- Strasbourg Location of Strasbourg in Saskatchewan Strasbourg Strasbourg (Canada)
- Coordinates: 51°04′13″N 104°57′20″W﻿ / ﻿51.0703°N 104.9555°W
- Country: Canada
- Province: Saskatchewan
- Rural municipality: McKillop No. 220
- Post office Founded: 1905-10-16

Government
- • Type: Mayor & council
- • Mayor: Kelvin Schapansky
- • Administrator: Jennifer Josephson

Area
- • Total: 5.70 km^{2} (2.20 sq mi)

Population (2011)
- • Total: 752
- • Density: 132/km^{2} (340/sq mi)
- Time zone: UTC-6 (Central)
- Postal code: S0G 4V0
- Area code: 306
- Website: Official website

= Strasbourg, Saskatchewan =

Town in Saskatchewan, Canada

Strasbourg (/ˈstrɑːsbɜːrɡ/) is a town in the Canadian province of Saskatchewan. It is about 75 km northwest of the provincial capital, Regina.

== History ==
The earliest settlers came to this area around 1884 as the area became known for its rich agricultural soil and ample land for pastures. The area was settled by German pioneers. The town was originally spelled Strassburg, Strass meaning road or street in German and burg meaning castle. The name was changed by Canada's Geography department to the French spelling of Strasbourg in 1919, following the renaming of the latter located in Alsace, France (Germany lost control of the city after World War I). The town was incorporated in 1907.

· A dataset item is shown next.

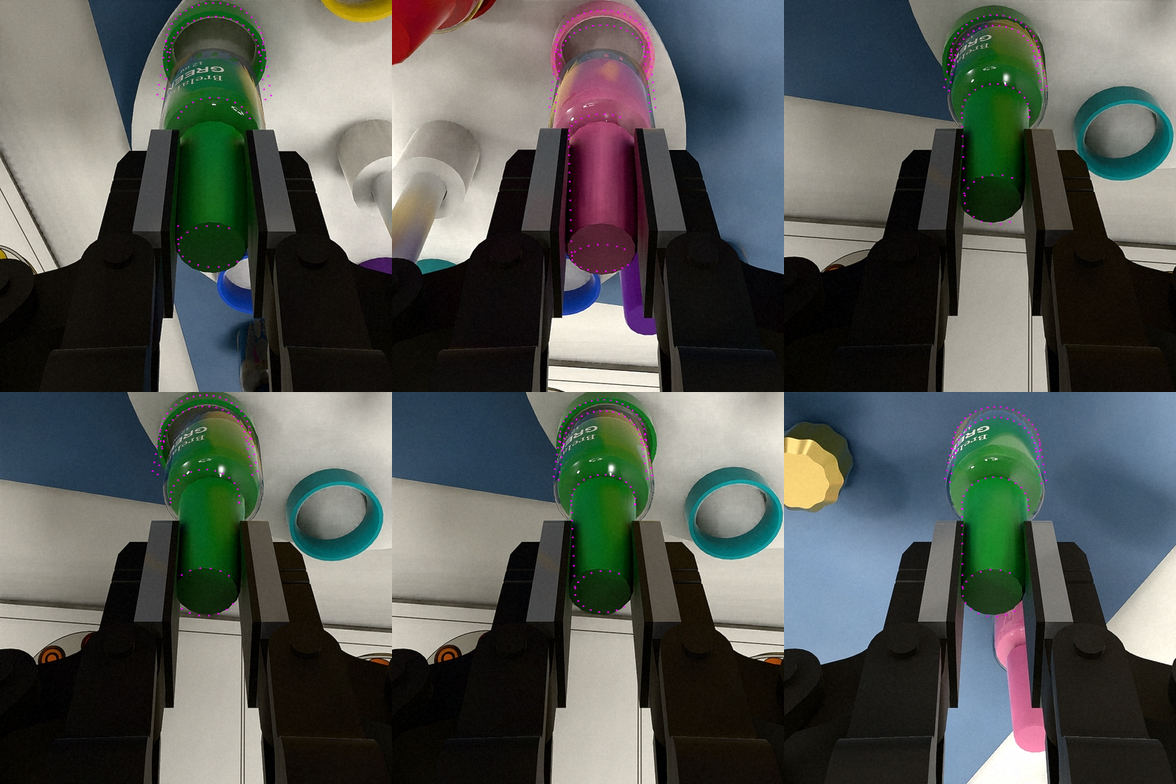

== Parks and recreation ==
The Strasbourg Recreation Centre, which was built in 1976, has an ice rink and a curling rink. It is home to the Strasbourg Maroons of the senior men's Highway Hockey League. Strasbourg also has a 9-hole golf course and ball diamonds.

The old Strasbourg CPR railway station was converted into a museum.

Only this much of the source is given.